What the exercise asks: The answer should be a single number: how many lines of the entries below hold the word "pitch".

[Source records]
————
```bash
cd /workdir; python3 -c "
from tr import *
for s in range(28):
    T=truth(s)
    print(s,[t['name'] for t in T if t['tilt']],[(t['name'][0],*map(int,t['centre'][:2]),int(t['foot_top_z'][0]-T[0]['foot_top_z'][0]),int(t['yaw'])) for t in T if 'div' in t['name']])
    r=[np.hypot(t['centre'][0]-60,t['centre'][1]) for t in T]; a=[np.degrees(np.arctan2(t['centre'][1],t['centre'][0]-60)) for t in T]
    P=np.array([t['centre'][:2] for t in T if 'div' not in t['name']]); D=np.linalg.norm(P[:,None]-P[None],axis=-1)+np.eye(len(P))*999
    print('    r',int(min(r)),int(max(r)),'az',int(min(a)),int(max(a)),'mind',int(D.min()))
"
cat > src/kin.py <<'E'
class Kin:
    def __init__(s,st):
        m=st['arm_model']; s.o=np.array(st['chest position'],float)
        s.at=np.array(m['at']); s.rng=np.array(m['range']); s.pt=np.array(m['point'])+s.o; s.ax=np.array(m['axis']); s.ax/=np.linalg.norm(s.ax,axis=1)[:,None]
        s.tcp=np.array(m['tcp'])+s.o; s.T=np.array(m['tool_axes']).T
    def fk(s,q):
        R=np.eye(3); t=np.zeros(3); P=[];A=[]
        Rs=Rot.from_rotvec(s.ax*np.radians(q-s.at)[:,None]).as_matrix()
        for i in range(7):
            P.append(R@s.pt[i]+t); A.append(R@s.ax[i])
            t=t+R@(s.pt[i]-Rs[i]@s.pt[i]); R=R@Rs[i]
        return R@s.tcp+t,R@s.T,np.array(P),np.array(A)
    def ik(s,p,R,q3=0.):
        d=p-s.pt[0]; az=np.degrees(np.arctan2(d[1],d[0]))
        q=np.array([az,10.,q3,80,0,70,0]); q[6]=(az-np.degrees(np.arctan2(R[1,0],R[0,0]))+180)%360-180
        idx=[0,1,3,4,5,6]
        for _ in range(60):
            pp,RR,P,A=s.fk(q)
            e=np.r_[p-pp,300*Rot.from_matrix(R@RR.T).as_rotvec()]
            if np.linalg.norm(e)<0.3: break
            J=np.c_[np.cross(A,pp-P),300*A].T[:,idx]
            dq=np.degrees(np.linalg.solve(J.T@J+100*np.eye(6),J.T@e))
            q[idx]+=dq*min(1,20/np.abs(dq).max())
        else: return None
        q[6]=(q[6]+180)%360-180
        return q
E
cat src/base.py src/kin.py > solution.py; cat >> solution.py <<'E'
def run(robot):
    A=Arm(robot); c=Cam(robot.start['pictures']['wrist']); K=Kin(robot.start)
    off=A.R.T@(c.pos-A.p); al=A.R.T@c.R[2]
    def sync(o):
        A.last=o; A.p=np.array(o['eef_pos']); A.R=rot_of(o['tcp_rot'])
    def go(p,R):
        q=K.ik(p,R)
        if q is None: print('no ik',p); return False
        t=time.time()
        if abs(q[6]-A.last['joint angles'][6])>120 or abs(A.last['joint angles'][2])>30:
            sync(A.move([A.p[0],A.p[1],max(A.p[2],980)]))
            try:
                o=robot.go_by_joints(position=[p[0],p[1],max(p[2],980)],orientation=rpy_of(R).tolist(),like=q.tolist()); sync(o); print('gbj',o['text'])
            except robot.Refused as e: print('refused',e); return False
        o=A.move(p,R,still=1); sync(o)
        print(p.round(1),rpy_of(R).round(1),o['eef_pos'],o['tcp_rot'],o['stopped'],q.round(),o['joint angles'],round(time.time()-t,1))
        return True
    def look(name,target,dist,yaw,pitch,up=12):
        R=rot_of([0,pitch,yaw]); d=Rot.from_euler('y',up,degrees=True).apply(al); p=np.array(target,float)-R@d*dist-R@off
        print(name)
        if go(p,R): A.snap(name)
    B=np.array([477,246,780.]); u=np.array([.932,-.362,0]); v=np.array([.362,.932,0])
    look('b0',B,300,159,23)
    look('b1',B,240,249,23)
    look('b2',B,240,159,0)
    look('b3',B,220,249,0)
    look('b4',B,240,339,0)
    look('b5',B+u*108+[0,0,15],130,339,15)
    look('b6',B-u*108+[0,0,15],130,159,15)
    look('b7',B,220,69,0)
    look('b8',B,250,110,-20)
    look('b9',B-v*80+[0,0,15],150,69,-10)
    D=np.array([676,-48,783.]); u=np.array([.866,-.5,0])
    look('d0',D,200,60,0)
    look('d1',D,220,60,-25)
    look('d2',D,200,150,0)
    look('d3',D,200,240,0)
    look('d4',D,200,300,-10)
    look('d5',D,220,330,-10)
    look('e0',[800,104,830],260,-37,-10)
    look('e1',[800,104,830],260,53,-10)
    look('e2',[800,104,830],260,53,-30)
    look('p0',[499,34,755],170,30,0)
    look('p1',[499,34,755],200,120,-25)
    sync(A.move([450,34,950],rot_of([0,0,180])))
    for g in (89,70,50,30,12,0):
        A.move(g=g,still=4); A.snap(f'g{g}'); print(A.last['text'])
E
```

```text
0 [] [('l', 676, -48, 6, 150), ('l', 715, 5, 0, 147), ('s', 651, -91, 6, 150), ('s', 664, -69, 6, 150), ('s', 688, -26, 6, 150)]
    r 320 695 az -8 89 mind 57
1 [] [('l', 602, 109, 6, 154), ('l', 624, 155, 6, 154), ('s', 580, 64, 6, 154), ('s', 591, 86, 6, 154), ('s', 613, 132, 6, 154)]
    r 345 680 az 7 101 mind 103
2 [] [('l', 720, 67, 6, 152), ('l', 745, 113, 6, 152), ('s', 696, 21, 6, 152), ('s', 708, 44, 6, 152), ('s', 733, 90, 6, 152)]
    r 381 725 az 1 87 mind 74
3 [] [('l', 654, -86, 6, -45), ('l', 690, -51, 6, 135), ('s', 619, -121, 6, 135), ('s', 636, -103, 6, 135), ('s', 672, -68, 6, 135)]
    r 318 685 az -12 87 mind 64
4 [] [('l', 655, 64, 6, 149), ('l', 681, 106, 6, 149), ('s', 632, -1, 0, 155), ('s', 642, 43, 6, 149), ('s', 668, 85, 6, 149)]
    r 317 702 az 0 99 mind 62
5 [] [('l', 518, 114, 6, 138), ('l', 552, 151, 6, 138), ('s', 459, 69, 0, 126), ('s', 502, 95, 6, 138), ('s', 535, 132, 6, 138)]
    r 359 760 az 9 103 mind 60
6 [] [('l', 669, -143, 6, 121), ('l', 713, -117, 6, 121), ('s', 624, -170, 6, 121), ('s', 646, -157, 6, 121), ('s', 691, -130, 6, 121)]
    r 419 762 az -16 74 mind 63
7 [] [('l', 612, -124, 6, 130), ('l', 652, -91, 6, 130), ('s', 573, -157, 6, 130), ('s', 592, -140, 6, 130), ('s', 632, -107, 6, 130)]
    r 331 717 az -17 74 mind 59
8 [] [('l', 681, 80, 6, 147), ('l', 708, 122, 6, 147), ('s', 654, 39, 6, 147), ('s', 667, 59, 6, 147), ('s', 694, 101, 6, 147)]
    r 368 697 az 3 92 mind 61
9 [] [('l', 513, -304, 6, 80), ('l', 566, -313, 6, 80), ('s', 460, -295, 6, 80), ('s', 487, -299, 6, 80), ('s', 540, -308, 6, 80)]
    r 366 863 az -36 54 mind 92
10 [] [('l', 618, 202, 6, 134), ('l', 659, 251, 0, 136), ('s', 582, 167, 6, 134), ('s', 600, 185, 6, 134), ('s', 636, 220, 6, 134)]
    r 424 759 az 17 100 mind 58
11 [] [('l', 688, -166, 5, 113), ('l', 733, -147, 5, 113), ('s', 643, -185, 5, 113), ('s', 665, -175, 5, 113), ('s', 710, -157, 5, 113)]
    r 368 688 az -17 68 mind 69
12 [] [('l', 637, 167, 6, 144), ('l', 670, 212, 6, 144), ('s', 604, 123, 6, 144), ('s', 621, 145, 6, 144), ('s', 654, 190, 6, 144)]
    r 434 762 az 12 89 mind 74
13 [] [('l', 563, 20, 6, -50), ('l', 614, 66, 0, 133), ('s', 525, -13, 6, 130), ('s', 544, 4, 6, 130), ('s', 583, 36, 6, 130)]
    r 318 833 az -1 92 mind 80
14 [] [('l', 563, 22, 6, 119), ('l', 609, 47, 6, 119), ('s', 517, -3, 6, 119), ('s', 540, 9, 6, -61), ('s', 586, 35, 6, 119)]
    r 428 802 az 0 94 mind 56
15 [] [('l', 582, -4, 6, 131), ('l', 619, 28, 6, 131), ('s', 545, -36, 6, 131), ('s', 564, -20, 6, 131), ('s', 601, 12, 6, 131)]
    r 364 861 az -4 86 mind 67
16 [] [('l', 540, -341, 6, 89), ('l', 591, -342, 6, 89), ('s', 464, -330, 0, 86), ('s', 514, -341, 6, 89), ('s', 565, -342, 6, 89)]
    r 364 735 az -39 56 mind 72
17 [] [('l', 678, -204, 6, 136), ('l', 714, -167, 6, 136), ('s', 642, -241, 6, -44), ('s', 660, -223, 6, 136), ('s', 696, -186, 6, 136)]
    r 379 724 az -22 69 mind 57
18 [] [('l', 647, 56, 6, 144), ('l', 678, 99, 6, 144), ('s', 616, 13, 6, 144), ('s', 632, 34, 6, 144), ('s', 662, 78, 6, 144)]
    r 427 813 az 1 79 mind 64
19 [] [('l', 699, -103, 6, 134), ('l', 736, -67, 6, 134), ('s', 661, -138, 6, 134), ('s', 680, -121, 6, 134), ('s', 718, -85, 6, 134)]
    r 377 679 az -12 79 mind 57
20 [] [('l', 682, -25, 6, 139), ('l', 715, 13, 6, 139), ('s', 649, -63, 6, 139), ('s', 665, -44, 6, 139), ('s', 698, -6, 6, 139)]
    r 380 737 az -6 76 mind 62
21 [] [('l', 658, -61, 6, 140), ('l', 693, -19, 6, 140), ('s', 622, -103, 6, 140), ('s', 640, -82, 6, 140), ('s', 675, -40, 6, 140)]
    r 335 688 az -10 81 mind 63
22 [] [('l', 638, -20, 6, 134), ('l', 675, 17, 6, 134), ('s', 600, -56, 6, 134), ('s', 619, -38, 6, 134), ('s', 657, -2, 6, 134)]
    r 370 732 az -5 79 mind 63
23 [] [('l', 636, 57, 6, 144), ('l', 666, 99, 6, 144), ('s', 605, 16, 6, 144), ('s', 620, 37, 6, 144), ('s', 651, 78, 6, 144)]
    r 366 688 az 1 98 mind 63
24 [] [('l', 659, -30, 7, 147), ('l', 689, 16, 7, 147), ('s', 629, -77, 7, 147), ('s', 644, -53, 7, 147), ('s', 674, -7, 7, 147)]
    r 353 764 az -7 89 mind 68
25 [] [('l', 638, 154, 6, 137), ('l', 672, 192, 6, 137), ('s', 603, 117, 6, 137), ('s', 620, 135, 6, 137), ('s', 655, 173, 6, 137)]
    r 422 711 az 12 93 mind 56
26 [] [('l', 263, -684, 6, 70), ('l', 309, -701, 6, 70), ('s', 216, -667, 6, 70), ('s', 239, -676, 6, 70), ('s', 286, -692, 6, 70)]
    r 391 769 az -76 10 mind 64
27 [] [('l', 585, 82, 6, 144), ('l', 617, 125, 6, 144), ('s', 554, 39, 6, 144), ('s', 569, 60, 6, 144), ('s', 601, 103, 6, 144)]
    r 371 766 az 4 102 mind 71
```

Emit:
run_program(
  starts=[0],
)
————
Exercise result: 2